Нельзя было дать врагу организовать оборону – слишком мало нас здесь.
Я двинулся на эти звуки, следом подтягивались мои головорезы.
Эту фигуру трудно не узнать!
У стены, окруженный торопливо заряжавшими ружья янычарами, стоял мой старый знакомый – чорбаджи Тургер, Кровавый Хасан!
И вновь, как и в прошлый раз, в моей руке заряженный ствол, а его мысли заняты тем, как организовать своих солдат для достойной обороны.
Наши взгляды встретились – он меня тоже приметил!
Как наседка кидается на орла, когда он угрожает ее цыплятам, так каракулучи прыгнул ко мне. В его руке блестел узкий клинок.
Я вскинул пистоль. Полыхнуло!
Турок на ходу качнулся вбок, уклоняясь, и шагнул ближе, занося кылыч. Я уронил пистоль и выхватил подвешенную на темляке саблю.
Он ударил слета, дважды, серией, метя в голову и плечо. Потом припал к земле, скользнул под моим неуклюжим контрвыпадом и рубанул снизу вверх.
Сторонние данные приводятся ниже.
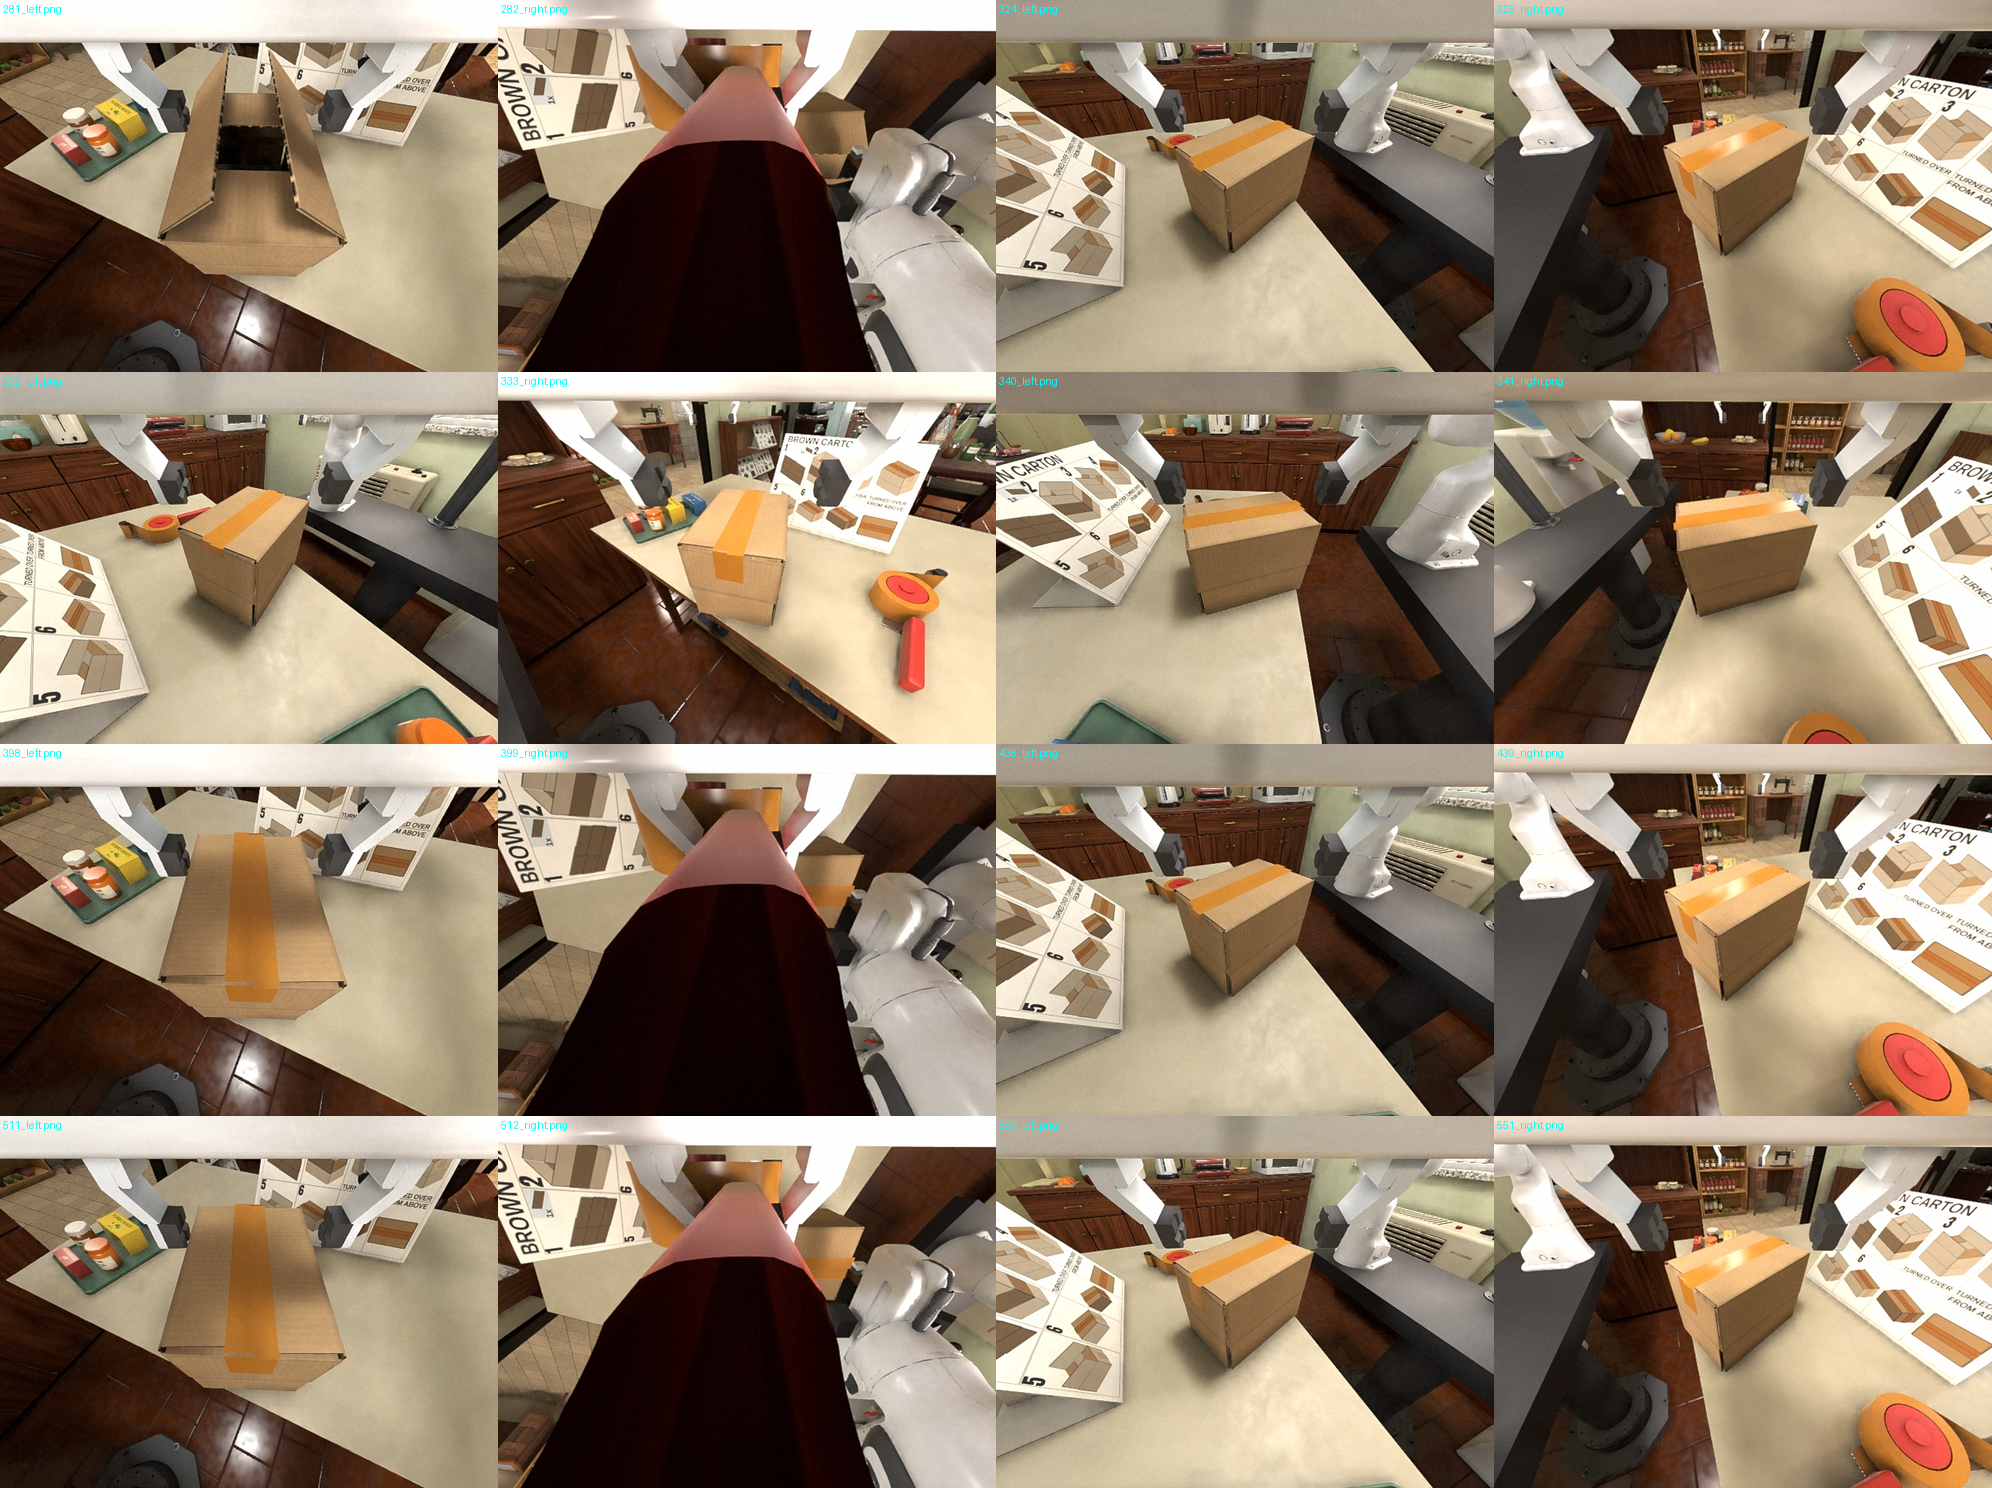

Юнаки за спиной стушевались. Они боялись подстрелить меня. Хитрый осман ловко отгородился от пуль моим же телом.
– Бей их, курвиных детей! – ору первое, что ложиться на язык, пробуждая стрелков от спячки.
Сзади бухнули ружья. Гайдуки все же побоялись подстрелить мне спину – на землю упала парочка рядовых осман.
Хасан еле заметно выдохнул.
Секунды начали тянуться, время замедлилось. Так всегда получается, когда ты подвисаешь на краю, между «есть» и «нет», жизнью и небытием.
Его глаза сузились, кисть пошла вниз, целя острием в незащищенный живот.
Я отвел саблю чуть в сторону, прикрываясь, слегка присел.
Он ударил с оттягом, метя в бедро. Сталь скользнула по боку, кожу обожгло. Под кушаком, по поясу, заструилась теплая кровь.
Я удержался на ногах, хотя и покачнулся. За спиной послышался вздох разочарования, спереди – крики радости. И янычары, и гайдуки следили за поединком вождей.
Каракулучи сдвинулся обратно, в центр, мешая целиться стоявшим за моей спиной стрелкам. Сабля его снова пошла вверх.
Я прыгнул вперед, подымая клинок, ловя падающую молнию.
Сталь выдержала. Удар был хорош, но рука еще не утратила силы. Мы оказались лицом к лицу, на расстоянии двух ладоней. Я даже рассмотрел триумф и радость в чужих глазах. Он довернул кисть, и моя правая рука с саблей отлетела в сторону.
Тургер бил с замаха, наискось. И не довел.
Узкий, тонкий стилет pistolese с забавными усами гарды вошел в правый бок османа, заставив лицо его исказиться гримасой боли и дрогнуть кисть. Уроки старого Мирко пошли впрок.
В глазах каракулучи мелькнул ужас.
Я ткнул гардой сабли в ненавистное лицо турка и смачно рубанул по открывшейся шее. На брусчатку площади хлынула яркая, неестественно яркая кровь. Он рухнул.
Время дрогнуло, следом колыхнулось в груди сердце, разгоняя запоздалый адреналин. Застывшая кругом картинка мигнула и понеслась чехардой безумной схватки.
Османы взвыли, бросаясь к телу. В лицо им грянул слаженный залп. Выживших тут же покрошили саблями.
По всей Площади Гнева защитники бросали оружие и молили о пощаде. По моей ноге текла и текла горячая, липкая кровь.